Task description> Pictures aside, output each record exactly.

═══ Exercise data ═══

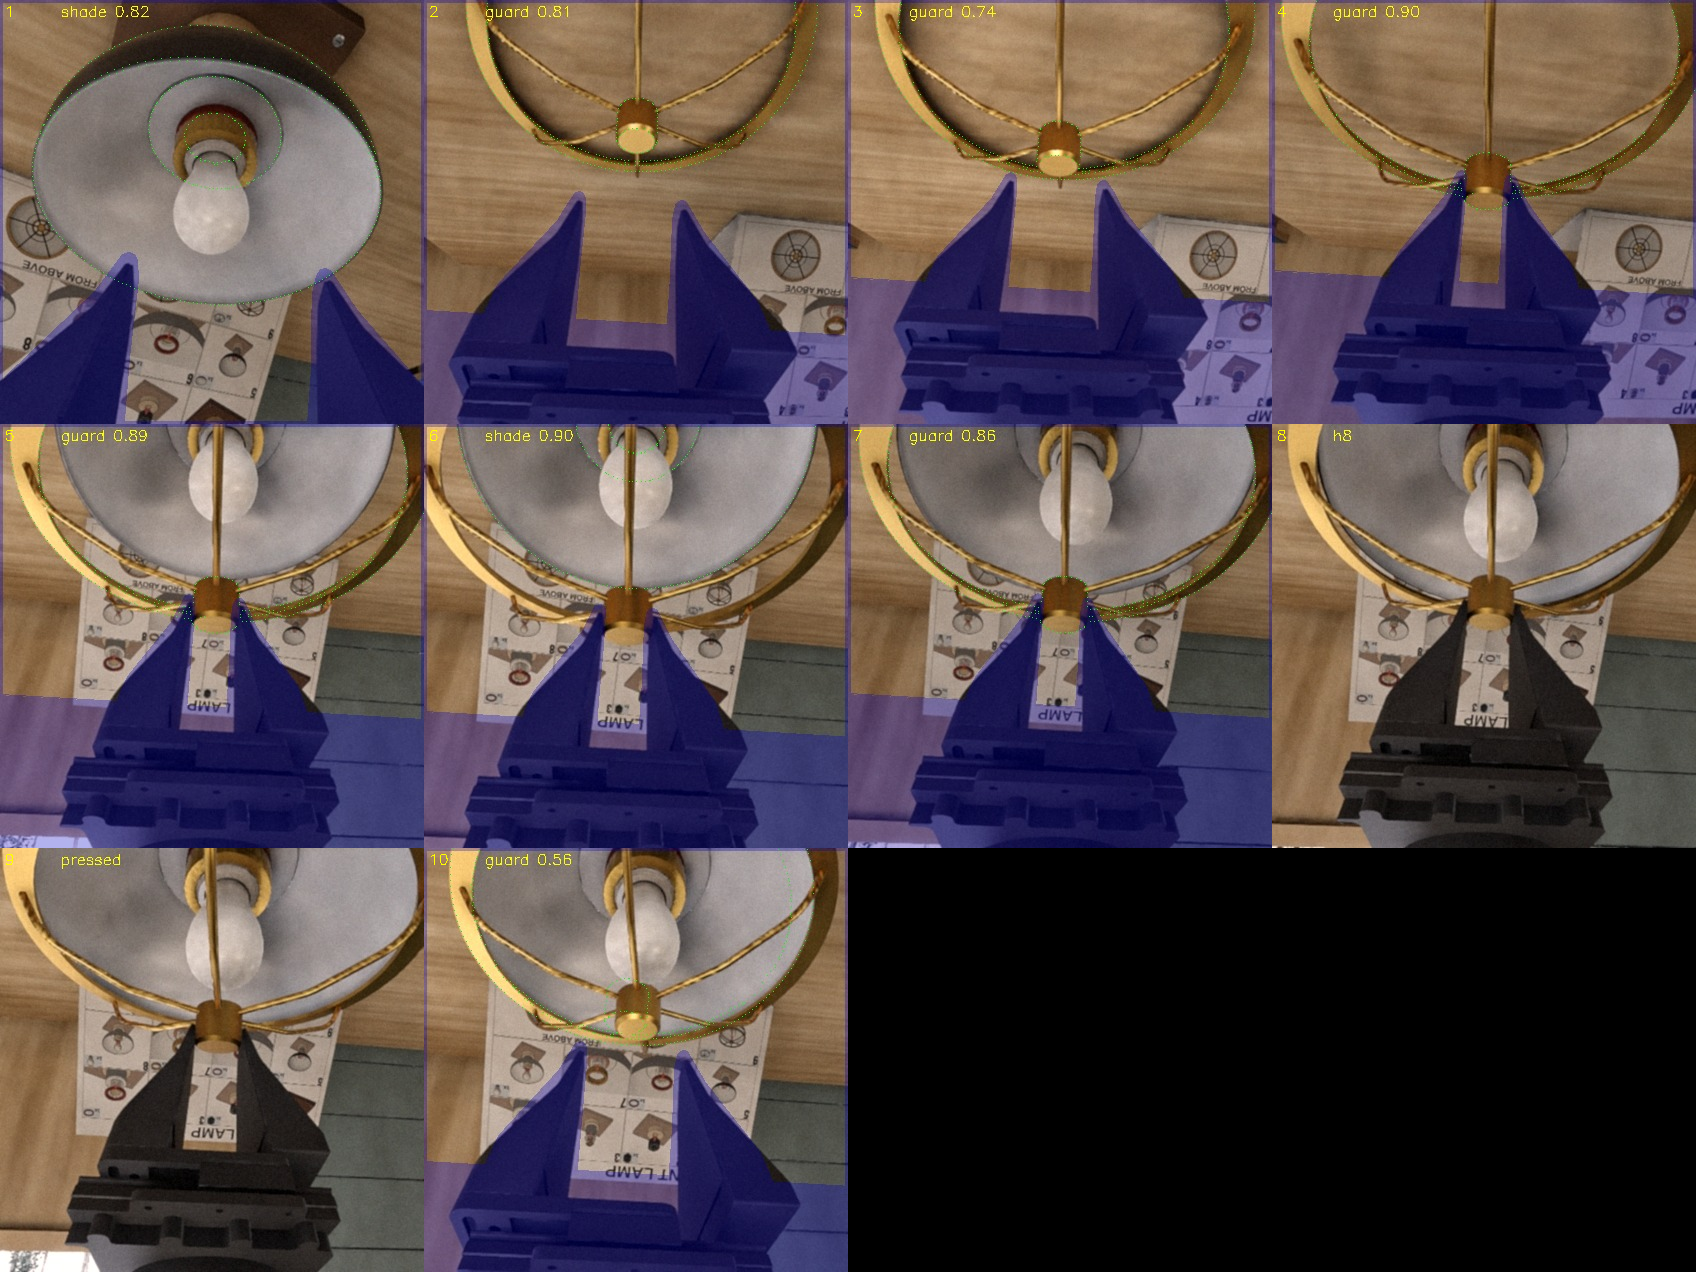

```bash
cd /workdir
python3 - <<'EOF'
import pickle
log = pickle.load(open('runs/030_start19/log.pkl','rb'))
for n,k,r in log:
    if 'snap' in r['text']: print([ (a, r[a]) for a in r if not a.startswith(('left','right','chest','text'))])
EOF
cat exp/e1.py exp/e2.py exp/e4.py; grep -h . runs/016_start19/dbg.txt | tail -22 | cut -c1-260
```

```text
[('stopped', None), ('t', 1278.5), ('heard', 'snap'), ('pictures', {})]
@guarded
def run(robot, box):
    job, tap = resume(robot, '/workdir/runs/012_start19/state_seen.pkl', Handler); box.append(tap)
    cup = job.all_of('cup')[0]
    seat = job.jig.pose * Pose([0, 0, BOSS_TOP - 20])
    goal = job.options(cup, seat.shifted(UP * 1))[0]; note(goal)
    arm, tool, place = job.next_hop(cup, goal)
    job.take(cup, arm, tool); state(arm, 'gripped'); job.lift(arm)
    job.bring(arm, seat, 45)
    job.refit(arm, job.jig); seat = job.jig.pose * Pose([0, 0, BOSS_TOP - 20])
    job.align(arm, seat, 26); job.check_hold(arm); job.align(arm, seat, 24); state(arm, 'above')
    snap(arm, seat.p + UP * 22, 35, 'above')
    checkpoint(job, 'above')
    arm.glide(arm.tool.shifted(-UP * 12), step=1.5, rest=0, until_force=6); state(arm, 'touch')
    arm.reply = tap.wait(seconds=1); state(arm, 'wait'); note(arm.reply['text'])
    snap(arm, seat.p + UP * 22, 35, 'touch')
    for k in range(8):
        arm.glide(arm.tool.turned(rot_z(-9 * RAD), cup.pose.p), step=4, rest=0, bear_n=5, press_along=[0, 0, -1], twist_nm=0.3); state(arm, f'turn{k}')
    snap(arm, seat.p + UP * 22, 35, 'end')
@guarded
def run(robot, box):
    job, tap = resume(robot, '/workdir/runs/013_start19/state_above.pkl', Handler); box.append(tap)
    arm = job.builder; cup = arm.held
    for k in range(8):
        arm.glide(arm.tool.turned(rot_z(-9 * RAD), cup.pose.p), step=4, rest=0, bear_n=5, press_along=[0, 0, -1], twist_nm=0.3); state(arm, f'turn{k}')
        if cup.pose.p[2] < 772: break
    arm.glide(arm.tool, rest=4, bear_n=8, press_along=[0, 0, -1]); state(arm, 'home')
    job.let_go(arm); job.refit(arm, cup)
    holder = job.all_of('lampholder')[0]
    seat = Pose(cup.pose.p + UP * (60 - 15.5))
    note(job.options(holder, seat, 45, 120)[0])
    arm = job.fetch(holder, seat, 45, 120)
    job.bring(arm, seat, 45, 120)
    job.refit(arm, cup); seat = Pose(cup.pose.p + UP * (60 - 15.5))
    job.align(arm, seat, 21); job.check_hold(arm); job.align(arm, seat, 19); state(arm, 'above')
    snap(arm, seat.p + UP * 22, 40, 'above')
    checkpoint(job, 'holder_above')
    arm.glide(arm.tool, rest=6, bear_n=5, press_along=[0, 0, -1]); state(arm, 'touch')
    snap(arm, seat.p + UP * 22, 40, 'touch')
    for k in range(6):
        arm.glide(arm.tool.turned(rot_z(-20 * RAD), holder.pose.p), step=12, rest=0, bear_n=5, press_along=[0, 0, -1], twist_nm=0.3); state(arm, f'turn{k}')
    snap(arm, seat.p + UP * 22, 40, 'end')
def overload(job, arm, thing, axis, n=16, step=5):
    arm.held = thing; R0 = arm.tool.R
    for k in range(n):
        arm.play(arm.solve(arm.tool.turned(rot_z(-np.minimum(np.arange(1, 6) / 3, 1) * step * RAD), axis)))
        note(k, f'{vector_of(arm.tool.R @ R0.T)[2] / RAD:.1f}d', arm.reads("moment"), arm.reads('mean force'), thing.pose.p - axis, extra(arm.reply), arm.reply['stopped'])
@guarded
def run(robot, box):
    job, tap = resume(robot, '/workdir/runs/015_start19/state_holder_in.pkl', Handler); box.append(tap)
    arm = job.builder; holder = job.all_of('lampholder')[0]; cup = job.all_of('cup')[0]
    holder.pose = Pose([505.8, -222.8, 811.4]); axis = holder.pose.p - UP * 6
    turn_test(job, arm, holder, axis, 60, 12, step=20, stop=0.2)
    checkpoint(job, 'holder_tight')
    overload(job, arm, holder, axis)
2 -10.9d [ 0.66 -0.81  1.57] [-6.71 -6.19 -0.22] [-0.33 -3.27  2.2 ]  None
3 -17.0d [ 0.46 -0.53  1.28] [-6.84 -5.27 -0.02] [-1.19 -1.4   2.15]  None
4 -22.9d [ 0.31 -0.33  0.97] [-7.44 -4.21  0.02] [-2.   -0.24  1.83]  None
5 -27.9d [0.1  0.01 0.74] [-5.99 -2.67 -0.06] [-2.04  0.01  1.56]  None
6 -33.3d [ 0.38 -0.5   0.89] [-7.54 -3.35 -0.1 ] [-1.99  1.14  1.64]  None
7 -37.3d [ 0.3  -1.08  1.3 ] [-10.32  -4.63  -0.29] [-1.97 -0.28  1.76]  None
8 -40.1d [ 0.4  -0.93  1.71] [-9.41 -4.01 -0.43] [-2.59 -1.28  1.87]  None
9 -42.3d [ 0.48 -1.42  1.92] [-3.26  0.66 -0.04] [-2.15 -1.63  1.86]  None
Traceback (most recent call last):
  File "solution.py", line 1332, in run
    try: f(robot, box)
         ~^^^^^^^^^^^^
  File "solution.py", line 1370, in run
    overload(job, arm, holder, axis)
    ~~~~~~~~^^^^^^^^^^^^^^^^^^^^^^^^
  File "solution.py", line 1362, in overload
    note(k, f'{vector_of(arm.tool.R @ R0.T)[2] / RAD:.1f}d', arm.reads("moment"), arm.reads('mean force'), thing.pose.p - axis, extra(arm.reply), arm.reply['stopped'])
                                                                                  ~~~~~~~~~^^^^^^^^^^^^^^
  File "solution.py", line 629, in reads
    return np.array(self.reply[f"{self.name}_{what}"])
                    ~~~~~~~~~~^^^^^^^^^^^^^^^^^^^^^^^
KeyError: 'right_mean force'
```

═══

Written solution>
```bash
cd /workdir
python3 - <<'EOF'
import pickle
log = pickle.load(open('runs/030_start19/log.pkl','rb'))
for n,k,r in log:
    if 'snap' in r['text']: print([ (a, r[a]) for a in r if not a.startswith(('left','right','chest','text'))])
EOF
cat exp/e1.py exp/e2.py exp/e4.py; grep -h . runs/016_start19/dbg.txt | tail -22 | cut -c1-260
```

```text
[('stopped', None), ('t', 1278.5), ('heard', 'snap'), ('pictures', {})]
@guarded
def run(robot, box):
    job, tap = resume(robot, '/workdir/runs/012_start19/state_seen.pkl', Handler); box.append(tap)
    cup = job.all_of('cup')[0]
    seat = job.jig.pose * Pose([0, 0, BOSS_TOP - 20])
    goal = job.options(cup, seat.shifted(UP * 1))[0]; note(goal)
    arm, tool, place = job.next_hop(cup, goal)
    job.take(cup, arm, tool); state(arm, 'gripped'); job.lift(arm)
    job.bring(arm, seat, 45)
    job.refit(arm, job.jig); seat = job.jig.pose * Pose([0, 0, BOSS_TOP - 20])
    job.align(arm, seat, 26); job.check_hold(arm); job.align(arm, seat, 24); state(arm, 'above')
    snap(arm, seat.p + UP * 22, 35, 'above')
    checkpoint(job, 'above')
    arm.glide(arm.tool.shifted(-UP * 12), step=1.5, rest=0, until_force=6); state(arm, 'touch')
    arm.reply = tap.wait(seconds=1); state(arm, 'wait'); note(arm.reply['text'])
    snap(arm, seat.p + UP * 22, 35, 'touch')
    for k in range(8):
        arm.glide(arm.tool.turned(rot_z(-9 * RAD), cup.pose.p), step=4, rest=0, bear_n=5, press_along=[0, 0, -1], twist_nm=0.3); state(arm, f'turn{k}')
    snap(arm, seat.p + UP * 22, 35, 'end')
@guarded
def run(robot, box):
    job, tap = resume(robot, '/workdir/runs/013_start19/state_above.pkl', Handler); box.append(tap)
    arm = job.builder; cup = arm.held
    for k in range(8):
        arm.glide(arm.tool.turned(rot_z(-9 * RAD), cup.pose.p), step=4, rest=0, bear_n=5, press_along=[0, 0, -1], twist_nm=0.3); state(arm, f'turn{k}')
        if cup.pose.p[2] < 772: break
    arm.glide(arm.tool, rest=4, bear_n=8, press_along=[0, 0, -1]); state(arm, 'home')
    job.let_go(arm); job.refit(arm, cup)
    holder = job.all_of('lampholder')[0]
    seat = Pose(cup.pose.p + UP * (60 - 15.5))
    note(job.options(holder, seat, 45, 120)[0])
    arm = job.fetch(holder, seat, 45, 120)
    job.bring(arm, seat, 45, 120)
    job.refit(arm, cup); seat = Pose(cup.pose.p + UP * (60 - 15.5))
    job.align(arm, seat, 21); job.check_hold(arm); job.align(arm, seat, 19); state(arm, 'above')
    snap(arm, seat.p + UP * 22, 40, 'above')
    checkpoint(job, 'holder_above')
    arm.glide(arm.tool, rest=6, bear_n=5, press_along=[0, 0, -1]); state(arm, 'touch')
    snap(arm, seat.p + UP * 22, 40, 'touch')
    for k in range(6):
        arm.glide(arm.tool.turned(rot_z(-20 * RAD), holder.pose.p), step=12, rest=0, bear_n=5, press_along=[0, 0, -1], twist_nm=0.3); state(arm, f'turn{k}')
    snap(arm, seat.p + UP * 22, 40, 'end')
def overload(job, arm, thing, axis, n=16, step=5):
    arm.held = thing; R0 = arm.tool.R
    for k in range(n):
        arm.play(arm.solve(arm.tool.turned(rot_z(-np.minimum(np.arange(1, 6) / 3, 1) * step * RAD), axis)))
        note(k, f'{vector_of(arm.tool.R @ R0.T)[2] / RAD:.1f}d', arm.reads("moment"), arm.reads('mean force'), thing.pose.p - axis, extra(arm.reply), arm.reply['stopped'])
@guarded
def run(robot, box):
    job, tap = resume(robot, '/workdir/runs/015_start19/state_holder_in.pkl', Handler); box.append(tap)
    arm = job.builder; holder = job.all_of('lampholder')[0]; cup = job.all_of('cup')[0]
    holder.pose = Pose([505.8, -222.8, 811.4]); axis = holder.pose.p - UP * 6
    turn_test(job, arm, holder, axis, 60, 12, step=20, stop=0.2)
    checkpoint(job, 'holder_tight')
    overload(job, arm, holder, axis)
2 -10.9d [ 0.66 -0.81  1.57] [-6.71 -6.19 -0.22] [-0.33 -3.27  2.2 ]  None
3 -17.0d [ 0.46 -0.53  1.28] [-6.84 -5.27 -0.02] [-1.19 -1.4   2.15]  None
4 -22.9d [ 0.31 -0.33  0.97] [-7.44 -4.21  0.02] [-2.   -0.24  1.83]  None
5 -27.9d [0.1  0.01 0.74] [-5.99 -2.67 -0.06] [-2.04  0.01  1.56]  None
6 -33.3d [ 0.38 -0.5   0.89] [-7.54 -3.35 -0.1 ] [-1.99  1.14  1.64]  None
7 -37.3d [ 0.3  -1.08  1.3 ] [-10.32  -4.63  -0.29] [-1.97 -0.28  1.76]  None
8 -40.1d [ 0.4  -0.93  1.71] [-9.41 -4.01 -0.43] [-2.59 -1.28  1.87]  None
9 -42.3d [ 0.48 -1.42  1.92] [-3.26  0.66 -0.04] [-2.15 -1.63  1.86]  None
Traceback (most recent call last):
  File "solution.py", line 1332, in run
    try: f(robot, box)
         ~^^^^^^^^^^^^
  File "solution.py", line 1370, in run
    overload(job, arm, holder, axis)
    ~~~~~~~~^^^^^^^^^^^^^^^^^^^^^^^^
  File "solution.py", line 1362, in overload
    note(k, f'{vector_of(arm.tool.R @ R0.T)[2] / RAD:.1f}d', arm.reads("moment"), arm.reads('mean force'), thing.pose.p - axis, extra(arm.reply), arm.reply['stopped'])
                                                                                  ~~~~~~~~~^^^^^^^^^^^^^^
  File "solution.py", line 629, in reads
    return np.array(self.reply[f"{self.name}_{what}"])
                    ~~~~~~~~~~^^^^^^^^^^^^^^^^^^^^^^^
KeyError: 'right_mean force'
```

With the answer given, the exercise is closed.